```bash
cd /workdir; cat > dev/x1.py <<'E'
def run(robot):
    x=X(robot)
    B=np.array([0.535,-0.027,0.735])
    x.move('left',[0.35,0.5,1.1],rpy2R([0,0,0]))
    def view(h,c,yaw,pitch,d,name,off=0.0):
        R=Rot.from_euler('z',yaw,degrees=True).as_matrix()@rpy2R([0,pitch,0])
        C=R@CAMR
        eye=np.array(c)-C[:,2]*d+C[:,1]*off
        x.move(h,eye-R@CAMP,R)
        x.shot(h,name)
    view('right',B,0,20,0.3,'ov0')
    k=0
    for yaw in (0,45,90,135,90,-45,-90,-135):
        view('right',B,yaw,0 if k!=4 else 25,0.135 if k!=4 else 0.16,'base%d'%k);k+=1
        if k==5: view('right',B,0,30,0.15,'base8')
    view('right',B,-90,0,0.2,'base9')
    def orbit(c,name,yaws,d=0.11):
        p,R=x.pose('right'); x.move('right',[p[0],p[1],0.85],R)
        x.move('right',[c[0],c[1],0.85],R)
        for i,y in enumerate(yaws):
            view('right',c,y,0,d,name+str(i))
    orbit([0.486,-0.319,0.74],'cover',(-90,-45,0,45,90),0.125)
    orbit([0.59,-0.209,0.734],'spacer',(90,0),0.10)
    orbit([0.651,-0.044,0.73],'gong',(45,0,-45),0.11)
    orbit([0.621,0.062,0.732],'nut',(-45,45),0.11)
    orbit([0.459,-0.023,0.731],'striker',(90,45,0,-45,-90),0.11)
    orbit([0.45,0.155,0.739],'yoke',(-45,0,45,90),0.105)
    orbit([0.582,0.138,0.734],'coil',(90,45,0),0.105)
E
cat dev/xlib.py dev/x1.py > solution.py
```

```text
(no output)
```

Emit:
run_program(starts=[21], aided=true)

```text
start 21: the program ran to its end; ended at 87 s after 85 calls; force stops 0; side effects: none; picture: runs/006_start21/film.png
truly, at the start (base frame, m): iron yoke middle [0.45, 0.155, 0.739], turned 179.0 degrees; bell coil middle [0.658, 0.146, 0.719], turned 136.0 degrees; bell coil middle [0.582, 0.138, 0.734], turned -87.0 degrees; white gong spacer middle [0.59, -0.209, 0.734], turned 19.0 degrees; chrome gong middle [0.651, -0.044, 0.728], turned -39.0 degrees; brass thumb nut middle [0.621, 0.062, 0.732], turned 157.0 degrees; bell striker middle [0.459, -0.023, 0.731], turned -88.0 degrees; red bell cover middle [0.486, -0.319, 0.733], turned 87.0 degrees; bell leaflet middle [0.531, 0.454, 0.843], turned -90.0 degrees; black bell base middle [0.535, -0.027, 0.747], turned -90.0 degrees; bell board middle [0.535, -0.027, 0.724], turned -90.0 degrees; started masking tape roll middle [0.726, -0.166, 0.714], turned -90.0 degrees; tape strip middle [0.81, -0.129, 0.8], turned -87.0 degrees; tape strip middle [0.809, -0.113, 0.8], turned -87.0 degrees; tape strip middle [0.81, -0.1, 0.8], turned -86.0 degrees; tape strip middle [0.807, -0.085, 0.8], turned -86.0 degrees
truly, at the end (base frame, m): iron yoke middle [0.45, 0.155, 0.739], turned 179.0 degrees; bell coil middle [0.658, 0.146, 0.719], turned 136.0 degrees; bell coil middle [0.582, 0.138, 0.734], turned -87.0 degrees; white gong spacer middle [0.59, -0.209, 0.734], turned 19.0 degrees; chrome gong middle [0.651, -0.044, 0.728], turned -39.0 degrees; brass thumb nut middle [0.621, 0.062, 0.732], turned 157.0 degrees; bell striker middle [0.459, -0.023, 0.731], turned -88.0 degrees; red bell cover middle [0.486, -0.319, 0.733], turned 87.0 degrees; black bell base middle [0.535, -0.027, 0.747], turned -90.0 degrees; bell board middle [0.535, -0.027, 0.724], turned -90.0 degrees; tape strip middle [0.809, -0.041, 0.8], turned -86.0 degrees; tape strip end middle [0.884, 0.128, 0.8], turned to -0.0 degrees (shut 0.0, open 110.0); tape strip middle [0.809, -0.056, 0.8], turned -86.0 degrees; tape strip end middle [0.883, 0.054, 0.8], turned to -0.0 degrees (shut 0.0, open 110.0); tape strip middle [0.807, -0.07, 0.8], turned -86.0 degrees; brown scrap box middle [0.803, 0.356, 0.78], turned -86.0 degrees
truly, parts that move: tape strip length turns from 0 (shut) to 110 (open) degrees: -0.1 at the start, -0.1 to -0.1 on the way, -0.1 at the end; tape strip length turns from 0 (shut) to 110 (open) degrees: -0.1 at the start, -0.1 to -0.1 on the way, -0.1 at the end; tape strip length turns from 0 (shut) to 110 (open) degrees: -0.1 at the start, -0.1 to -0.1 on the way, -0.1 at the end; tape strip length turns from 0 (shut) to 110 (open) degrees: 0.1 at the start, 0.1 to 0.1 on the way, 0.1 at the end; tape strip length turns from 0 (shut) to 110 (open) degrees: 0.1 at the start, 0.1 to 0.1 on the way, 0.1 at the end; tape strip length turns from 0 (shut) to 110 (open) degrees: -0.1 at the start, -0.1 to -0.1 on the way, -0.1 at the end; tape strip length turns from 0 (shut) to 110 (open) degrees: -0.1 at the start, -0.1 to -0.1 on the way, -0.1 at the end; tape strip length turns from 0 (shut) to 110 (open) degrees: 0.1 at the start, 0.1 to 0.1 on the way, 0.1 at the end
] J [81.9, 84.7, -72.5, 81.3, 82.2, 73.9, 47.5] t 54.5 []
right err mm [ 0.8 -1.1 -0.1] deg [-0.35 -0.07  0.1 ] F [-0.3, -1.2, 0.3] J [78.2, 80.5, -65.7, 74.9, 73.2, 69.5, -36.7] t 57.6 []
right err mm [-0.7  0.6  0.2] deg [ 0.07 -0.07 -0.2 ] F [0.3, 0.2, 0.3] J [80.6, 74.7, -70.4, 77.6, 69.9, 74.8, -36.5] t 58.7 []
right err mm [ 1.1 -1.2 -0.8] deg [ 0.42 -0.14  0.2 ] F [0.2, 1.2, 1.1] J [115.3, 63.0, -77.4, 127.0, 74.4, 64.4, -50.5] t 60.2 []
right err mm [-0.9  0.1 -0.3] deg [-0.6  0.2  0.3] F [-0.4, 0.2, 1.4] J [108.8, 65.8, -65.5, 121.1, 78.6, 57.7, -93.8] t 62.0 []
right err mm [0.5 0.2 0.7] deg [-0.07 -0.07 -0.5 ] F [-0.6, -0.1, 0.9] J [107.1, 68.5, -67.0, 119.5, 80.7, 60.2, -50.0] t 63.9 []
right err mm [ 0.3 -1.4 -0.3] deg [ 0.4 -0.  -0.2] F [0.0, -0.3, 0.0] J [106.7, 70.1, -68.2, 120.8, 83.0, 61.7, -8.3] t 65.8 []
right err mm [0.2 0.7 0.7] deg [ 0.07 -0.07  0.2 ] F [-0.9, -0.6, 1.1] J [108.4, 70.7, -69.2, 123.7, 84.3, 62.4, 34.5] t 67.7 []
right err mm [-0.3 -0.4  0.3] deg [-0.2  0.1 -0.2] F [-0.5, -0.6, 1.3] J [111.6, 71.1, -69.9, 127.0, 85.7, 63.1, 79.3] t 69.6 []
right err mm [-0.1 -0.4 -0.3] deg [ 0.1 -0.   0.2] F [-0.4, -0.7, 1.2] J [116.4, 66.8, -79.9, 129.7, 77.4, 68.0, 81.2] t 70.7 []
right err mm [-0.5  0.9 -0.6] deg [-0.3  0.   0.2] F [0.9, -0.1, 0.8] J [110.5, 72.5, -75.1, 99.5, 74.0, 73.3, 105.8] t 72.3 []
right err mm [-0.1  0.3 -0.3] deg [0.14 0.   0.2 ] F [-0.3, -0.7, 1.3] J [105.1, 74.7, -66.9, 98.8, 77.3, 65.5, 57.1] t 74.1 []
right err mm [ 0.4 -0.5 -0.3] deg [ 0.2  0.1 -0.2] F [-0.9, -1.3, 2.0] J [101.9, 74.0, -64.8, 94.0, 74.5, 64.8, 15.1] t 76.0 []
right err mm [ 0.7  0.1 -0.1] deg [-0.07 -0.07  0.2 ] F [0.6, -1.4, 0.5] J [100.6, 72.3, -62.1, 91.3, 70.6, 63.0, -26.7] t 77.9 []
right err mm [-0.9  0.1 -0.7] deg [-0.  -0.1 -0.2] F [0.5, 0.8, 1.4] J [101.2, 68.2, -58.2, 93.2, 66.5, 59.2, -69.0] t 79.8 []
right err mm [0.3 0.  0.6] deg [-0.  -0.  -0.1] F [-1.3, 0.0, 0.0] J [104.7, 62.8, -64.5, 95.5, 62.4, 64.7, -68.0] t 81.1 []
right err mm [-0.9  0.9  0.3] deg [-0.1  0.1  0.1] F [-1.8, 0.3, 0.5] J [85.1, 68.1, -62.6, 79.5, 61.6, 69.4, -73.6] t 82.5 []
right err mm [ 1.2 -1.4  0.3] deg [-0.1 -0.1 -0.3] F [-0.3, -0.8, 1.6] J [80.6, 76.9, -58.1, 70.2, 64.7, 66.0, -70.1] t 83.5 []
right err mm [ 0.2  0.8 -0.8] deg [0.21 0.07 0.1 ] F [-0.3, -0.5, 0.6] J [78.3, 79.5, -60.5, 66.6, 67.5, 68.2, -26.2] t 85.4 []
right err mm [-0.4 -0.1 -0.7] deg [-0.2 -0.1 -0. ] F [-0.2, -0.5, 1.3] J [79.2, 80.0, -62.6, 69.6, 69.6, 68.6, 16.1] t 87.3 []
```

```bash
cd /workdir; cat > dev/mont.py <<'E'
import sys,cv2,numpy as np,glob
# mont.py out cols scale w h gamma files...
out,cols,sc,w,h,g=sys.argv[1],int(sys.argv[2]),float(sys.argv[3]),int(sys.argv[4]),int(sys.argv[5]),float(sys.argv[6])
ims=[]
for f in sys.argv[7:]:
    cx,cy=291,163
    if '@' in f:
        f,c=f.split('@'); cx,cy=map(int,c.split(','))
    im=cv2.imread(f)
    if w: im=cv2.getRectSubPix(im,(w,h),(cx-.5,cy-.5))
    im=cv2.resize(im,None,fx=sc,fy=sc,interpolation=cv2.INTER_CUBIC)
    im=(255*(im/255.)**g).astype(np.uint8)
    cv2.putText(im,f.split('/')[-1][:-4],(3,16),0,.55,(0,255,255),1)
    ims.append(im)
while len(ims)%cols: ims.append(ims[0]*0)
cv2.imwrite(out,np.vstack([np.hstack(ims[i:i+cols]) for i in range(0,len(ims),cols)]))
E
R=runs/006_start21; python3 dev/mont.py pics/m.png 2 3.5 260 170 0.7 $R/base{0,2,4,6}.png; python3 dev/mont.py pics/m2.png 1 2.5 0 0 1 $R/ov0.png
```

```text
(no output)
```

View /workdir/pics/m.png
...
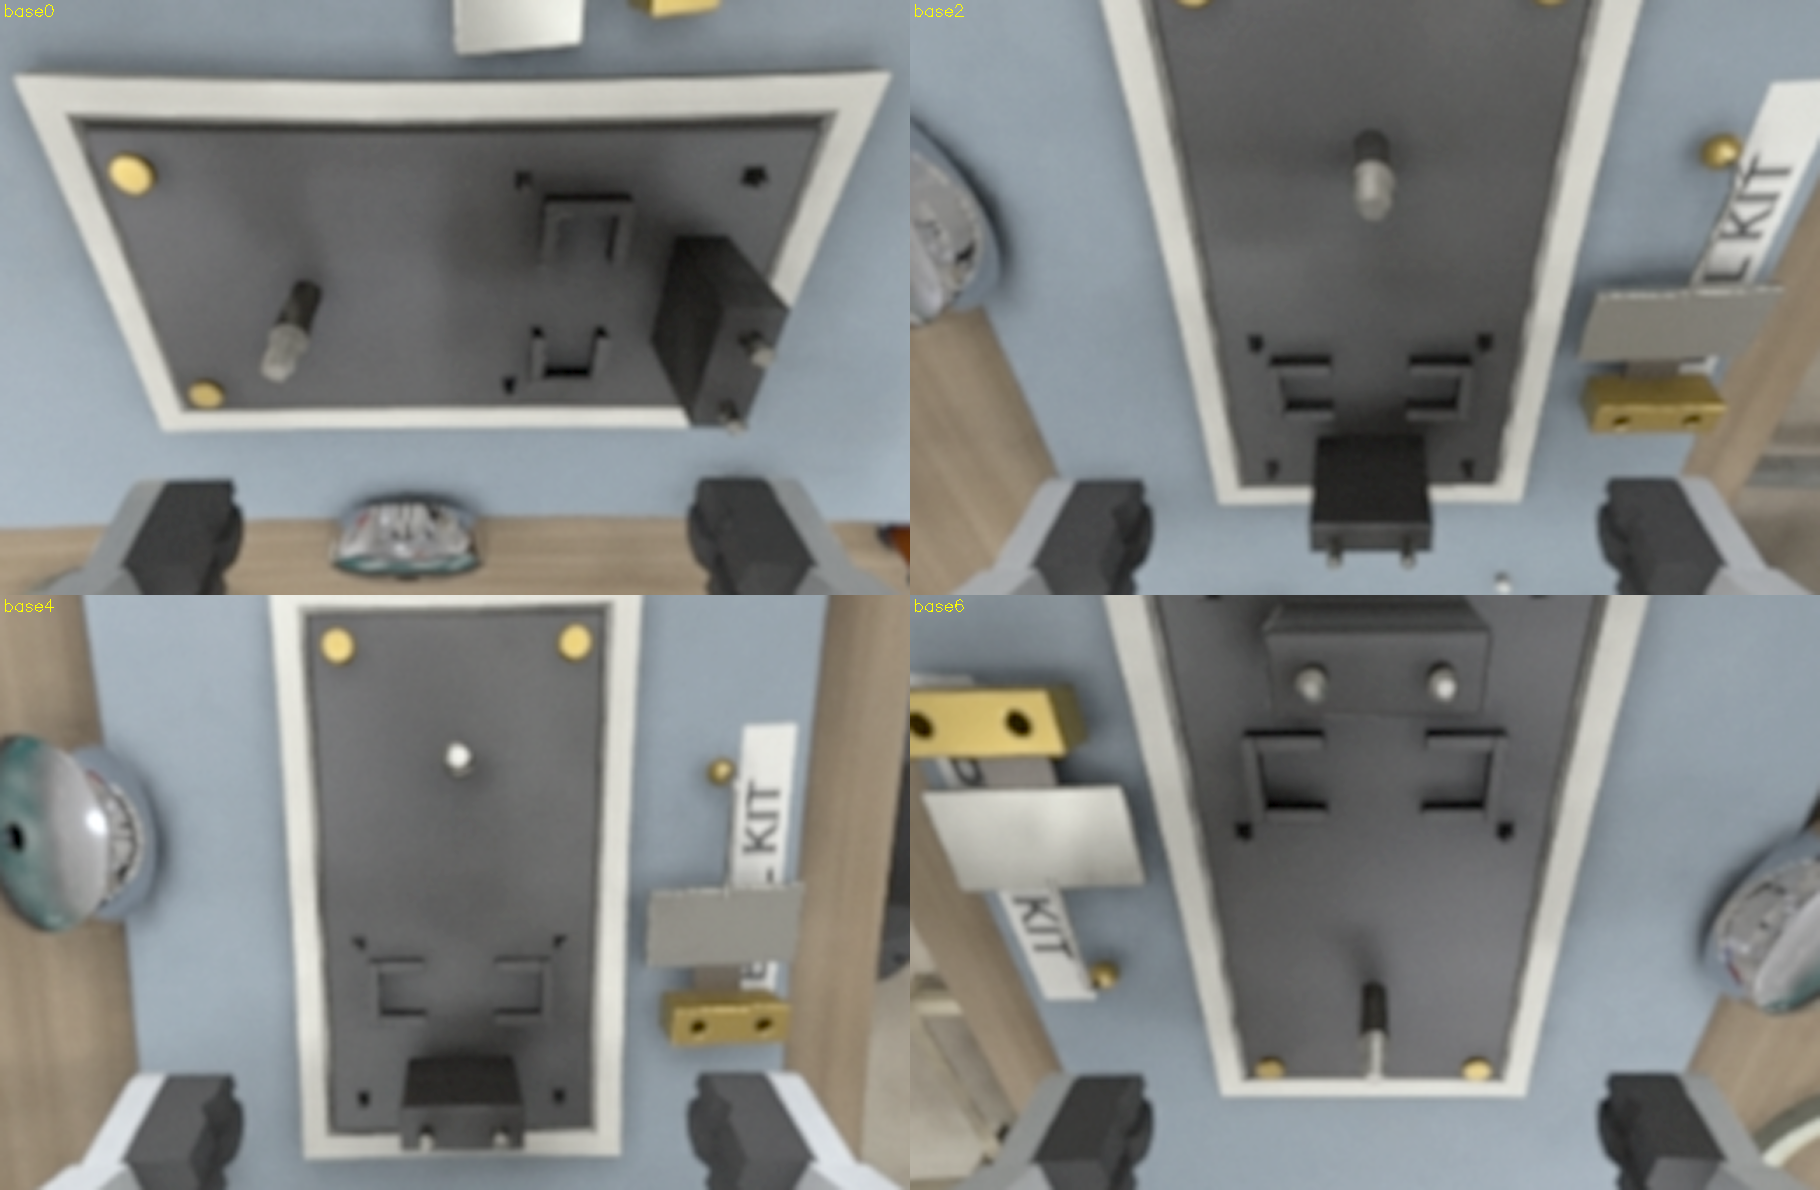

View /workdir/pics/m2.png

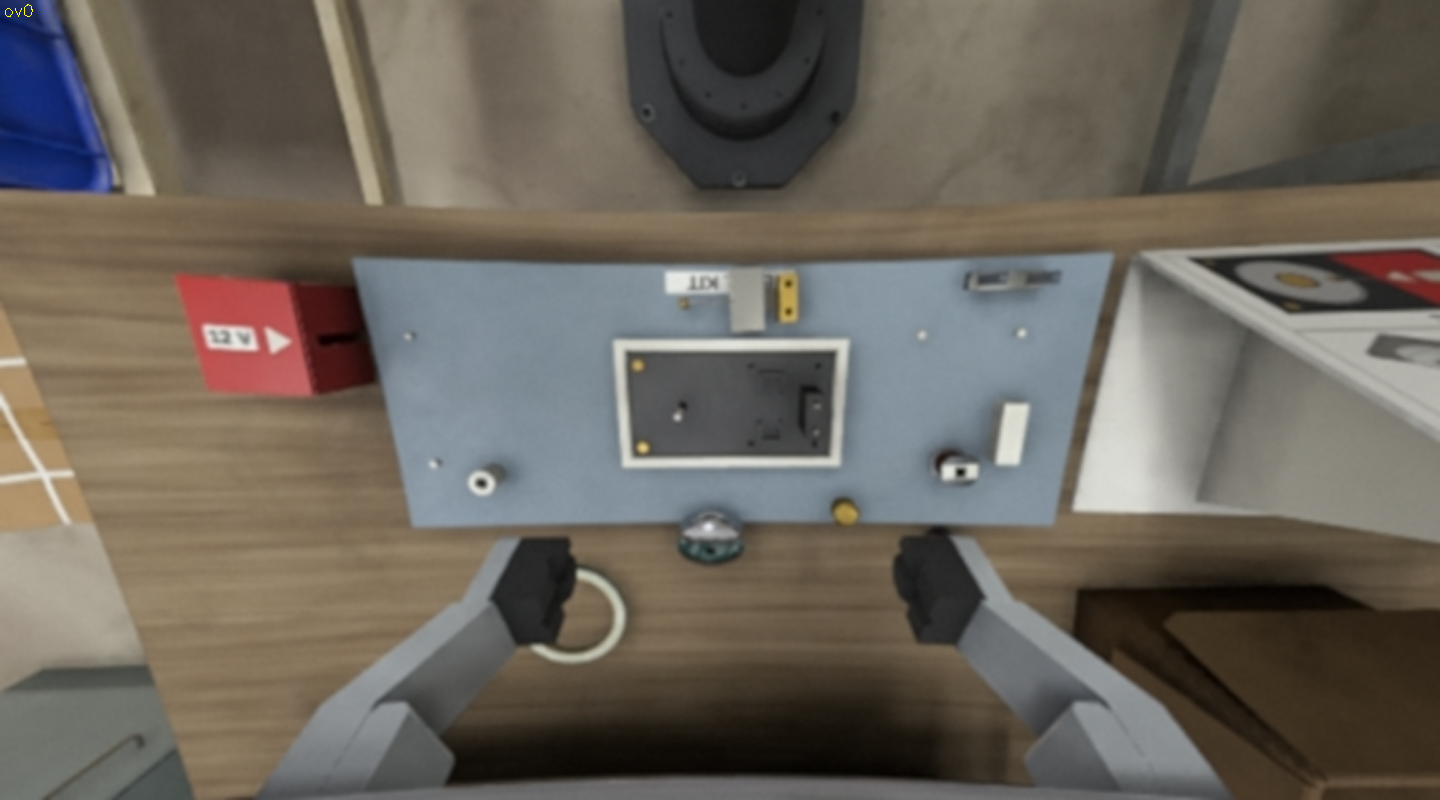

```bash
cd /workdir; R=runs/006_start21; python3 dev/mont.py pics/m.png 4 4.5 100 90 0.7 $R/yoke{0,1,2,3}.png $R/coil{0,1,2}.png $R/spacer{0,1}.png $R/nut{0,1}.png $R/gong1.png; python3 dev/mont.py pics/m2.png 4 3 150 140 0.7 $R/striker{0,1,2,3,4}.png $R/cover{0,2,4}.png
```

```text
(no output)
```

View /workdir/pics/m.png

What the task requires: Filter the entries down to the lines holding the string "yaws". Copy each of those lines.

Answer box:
    def orbit(c,name,yaws,d=0.11):
        for i,y in enumerate(yaws):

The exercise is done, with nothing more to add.